Siempre la multitud

Jesús vació los demonios de un hombre en cuarenta cerdos y los cerdos tomaron el borde de una roca elevada y los lanzaron abajo, hacia el mar: una multitud.

La oveja en las colinas de Australia, tonteando en cuatro patas en la niebla del atardecer hacia la oscuridad, ellas van por un camino, ellas cazan un sueño, ellas encuentran una bolsa de hierba para todas.

¿Karnak? ¿Pirámides? ¿Esfinge de patas altas como un culi? ¿Tumbas conservadas para reyes y vacas sagradas?
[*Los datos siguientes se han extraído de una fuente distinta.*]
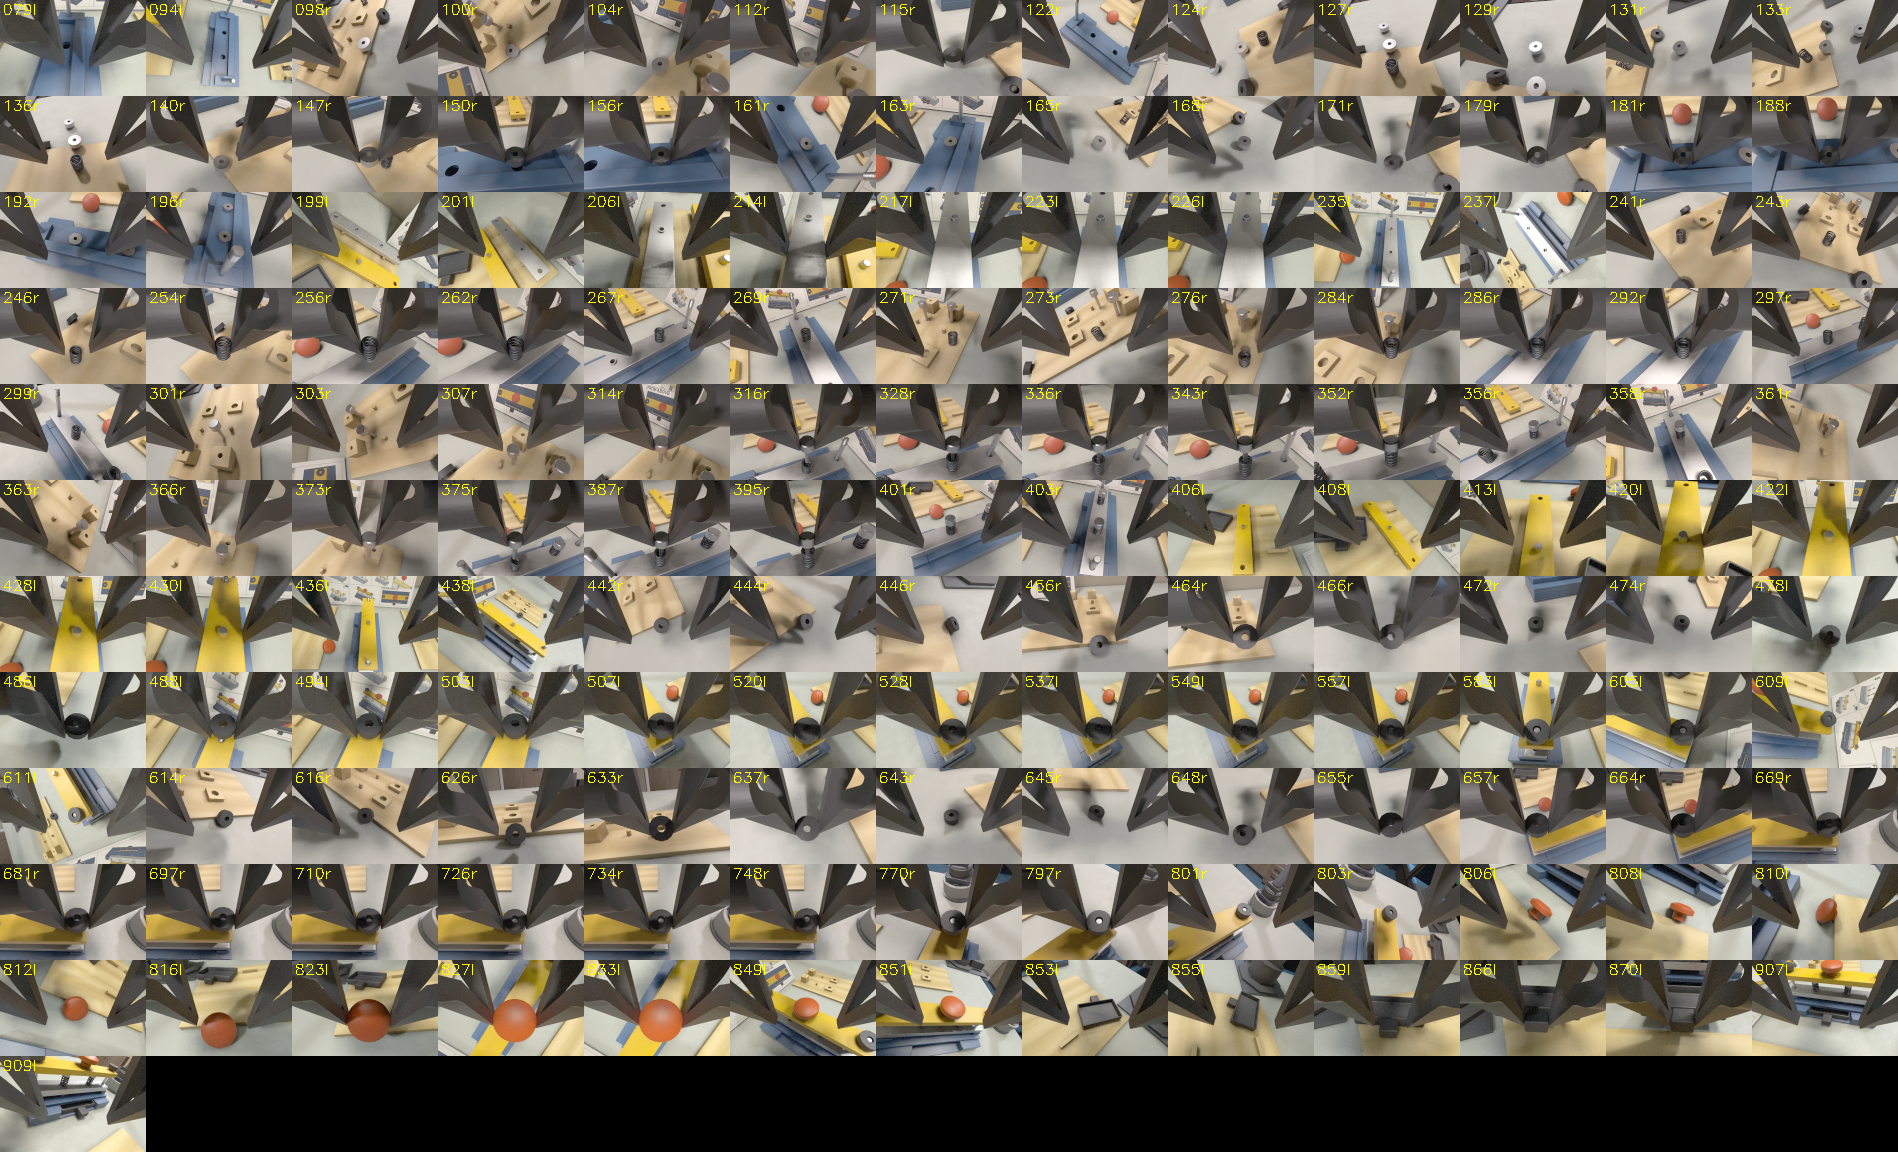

Una multitud.
Lechones asados y bailarinas desnudas de Belshazzar, el cuarto donde miles se sentaron engullendo cuando una mano escribió: ¿Mene, mene, tekel, upharsin[1]? Una multitud.
El panal de verde que ganó el sol como los jardines colgantes de Nínive, voló a su forma en las manos de una multitud que seguía los dedos de Nabucodonosor: una multitud de una mano y un plan.

Piedras de un círculo de colinas en Atenas, escaleras de una montaña en Perú, clanes esparcidos de dragones de mármol en China: cada uno una multitud en el borde con una sonrisa: martillos y vagones ahora los tienen.
¿Cerraduras y puertas de Panamá? ¿La Union Pacific cruzando desiertos y haciendo túneles en montañas? ¿El Woolworth en tierra y el Titanic en el mar? ¿Luces de casas parpadeando una línea de costa desde Labrador a Key West? ¿Barras de arrabio apiladas en una barcaza silbando en la niebla de Sheboygan? Una multitud: martillos y vagones los tienen para mañana.
¿La multitud? Un tifón rasgando suelto una isla desde bastiones y moradas milenarias, disparando una ceniza volcánica con una lengua de fuego que chupa ciudades y pueblos. Capas de gusanos comiendo rocas y formando marga y suelos del valle para papas, trigo, sandías.

¿La multitud? Una punta de relámpago, un géiser, una masa de grava aflojándose…

La multitud… mata o construye… la multitud es Atila o Ghengis Khan, la multitud es Napoleón, Lincoln.

Yo soy nacido en la multitud, yo muero en la multitud, lo mismo va para tí, no me importa quién seas.

Yo cruzo las hojas de fuego en la tierra de ningún hombre por tí, mi madre, deslizo un diente de acero en tu garganta, tú, mi hermano, muero por tí y te mato, es una cosa nudosa y retorcida, una lana carmesí: un arco más de estrella, en la noche de nuestra niebla, en la noche de nuestras lágrimas.

[1] Meme: “Ha contado Dios tu reino y le ha puesto fin”. Tekel: “Has sido pesado en la balanza y hallado falto de peso”. Upharsin: “Ha sido roto tu reino y dado a los medos y persas”.